Intuitively, you might guess (incorrectly) that:

  1. Independence between two processes $\{X_t\}$ and $\{Y_t\}$ implies they have zero correlation. (For two random walks, $\operatorname{Corr}(X, Y)$ doesn't exist.)
  2. The time series, sample correlation $\hat{\rho}_{XY}$ (i.e. the correlation coefficient calculated using time-series, sample statistics such as $\hat{\mu_X} = \frac{1}{T} \sum_{\tau = 1}^T X_\tau$) will converge on the population correlation coefficient $\rho_{XY}$ as $T \rightarrow \infty$.

The problem is that neither of these statements are true for random walks! (They are true for better behaved processes.)

For non-stationary processes:

  • You can talk about the correlation between processes $\{X_t\}$ and $\{Y_t\}$ at any two particular points of time (eg. $\operatorname{Corr}(X_2, Y_3)$ is a perfectly sensible statement.)
  • But it doesn't make sense to talk about correlation between the two series unconditional on time! $\operatorname{Corr}(X, Y)$ does not have a well-defined meaning.

The problems in the case of a random walk?

  1. For a random walk, unconditional population moments (i.e. which don't depend on time $t$), such as $\operatorname{E}[X]$, don't exist. (In some loose sense, they are infinite.) Similarly, the unconditional correlation coefficient $\rho_{XY}$ between two independent random walks isn't zero; it in fact doesn't exist!
  2. The assumptions of ergodic theorems don't apply and various time-series averages (eg. $\frac{1}{T} \sum_\tau X_\tau$) don't converge towards anything as $T \rightarrow \infty$.
    • For a stationary sequence, the time series average will eventually converge on the mean that's unconditional on time. But for a non-stationary sequence, there is no mean that's unconditional on time!

If you have various observations of two independent random walks over time (eg. $X_1$, $X_2$, etc... and $Y_1$, $Y_2$, ....) and you calculate the sample correlation coefficient, you will get a number between $-1$ and $1$. But it won't be an approximation of the population correlation coefficient (which doesn't exist).

Instead, $\hat{\rho}_{XY}(T)$ (calculated using time-series averages from $t=1$ to $t=T$) is going to basically be a random variable (taking values in $[-1, 1]$) which reflects the two particular paths the random walks took by chance (i.e. the paths defined by the draw $\omega$ drawn from sample space $\Omega$.) Speaking extremely loosely (and imprecisely):

  • If both $X_t$ and $Y_t$ happened to wander off in the same direction, you'll detect a spurious positive relationship.
  • If $X_t$ and $Y_t$ wandered off in different directions, you'll detect a spurious negative relationship.
  • If $X_t$ and $Y_t$ happened to wander across each other enough, you'll detect a near zero relationship.

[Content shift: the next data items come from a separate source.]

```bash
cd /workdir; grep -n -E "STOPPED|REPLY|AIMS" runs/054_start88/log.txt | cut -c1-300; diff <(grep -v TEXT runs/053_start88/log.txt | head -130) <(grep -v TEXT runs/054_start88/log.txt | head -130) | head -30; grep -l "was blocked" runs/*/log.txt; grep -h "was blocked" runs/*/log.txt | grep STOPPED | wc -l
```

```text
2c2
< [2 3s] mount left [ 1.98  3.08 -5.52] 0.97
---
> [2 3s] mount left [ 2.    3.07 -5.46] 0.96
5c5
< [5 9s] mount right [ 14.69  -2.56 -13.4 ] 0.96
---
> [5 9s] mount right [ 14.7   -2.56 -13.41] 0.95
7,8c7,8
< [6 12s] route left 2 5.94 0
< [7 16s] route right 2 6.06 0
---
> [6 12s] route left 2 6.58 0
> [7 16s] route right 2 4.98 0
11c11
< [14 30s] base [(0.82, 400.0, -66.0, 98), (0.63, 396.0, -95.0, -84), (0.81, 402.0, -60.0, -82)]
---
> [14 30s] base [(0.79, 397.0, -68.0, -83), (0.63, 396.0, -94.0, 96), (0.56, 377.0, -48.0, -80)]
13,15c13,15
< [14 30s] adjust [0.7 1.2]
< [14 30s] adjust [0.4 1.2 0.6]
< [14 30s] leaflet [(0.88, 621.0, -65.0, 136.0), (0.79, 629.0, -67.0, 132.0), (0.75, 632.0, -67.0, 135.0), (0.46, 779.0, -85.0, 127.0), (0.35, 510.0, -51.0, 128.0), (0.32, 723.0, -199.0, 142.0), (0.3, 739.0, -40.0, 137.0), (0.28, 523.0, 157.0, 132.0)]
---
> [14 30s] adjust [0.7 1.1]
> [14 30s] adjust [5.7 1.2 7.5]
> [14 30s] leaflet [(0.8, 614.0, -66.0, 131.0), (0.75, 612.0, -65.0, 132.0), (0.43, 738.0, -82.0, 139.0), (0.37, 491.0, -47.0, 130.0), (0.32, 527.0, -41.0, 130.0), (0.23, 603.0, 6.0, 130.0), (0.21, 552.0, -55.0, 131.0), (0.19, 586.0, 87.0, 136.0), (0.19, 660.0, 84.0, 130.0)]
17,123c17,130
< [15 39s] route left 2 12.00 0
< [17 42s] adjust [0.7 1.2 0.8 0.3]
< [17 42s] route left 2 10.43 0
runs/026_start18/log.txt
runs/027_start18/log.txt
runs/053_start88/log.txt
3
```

You can Google more about this with the terms spurious regression random walk.

A random walk isn't stationary and taking averages over time $t$ won't converge on what you would get by taking iid draws $\omega$ from in sample space $\Omega$. As mentioned in the comments above, you can take first differences $\Delta x_t = x_t - x_{t-1}$ and for a random walk, that process $\{\Delta x_t\}$ is stationary.

Big picture idea:

Multiple observations over time IS NOT the same as multiple draws from a sample space!

Recall that a discrete time stochastic process $\{ X_t \}$ is a function of both time ($t \in \mathbb{N}$) and a sample space $\Omega$.

For averages over time $t$ to converge towards expectations over a sample space $\Omega$, you need stationarity and ergodicity. This is a core issue in much time-series analysis. And a random-walk isn't a stationary process.

Connection to WHuber's answer:

If you can take averages across multiple simulations (i.e. take multiple draws from $\Omega$) instead of being forced to take averages across time $t$, a number of your issues disappear.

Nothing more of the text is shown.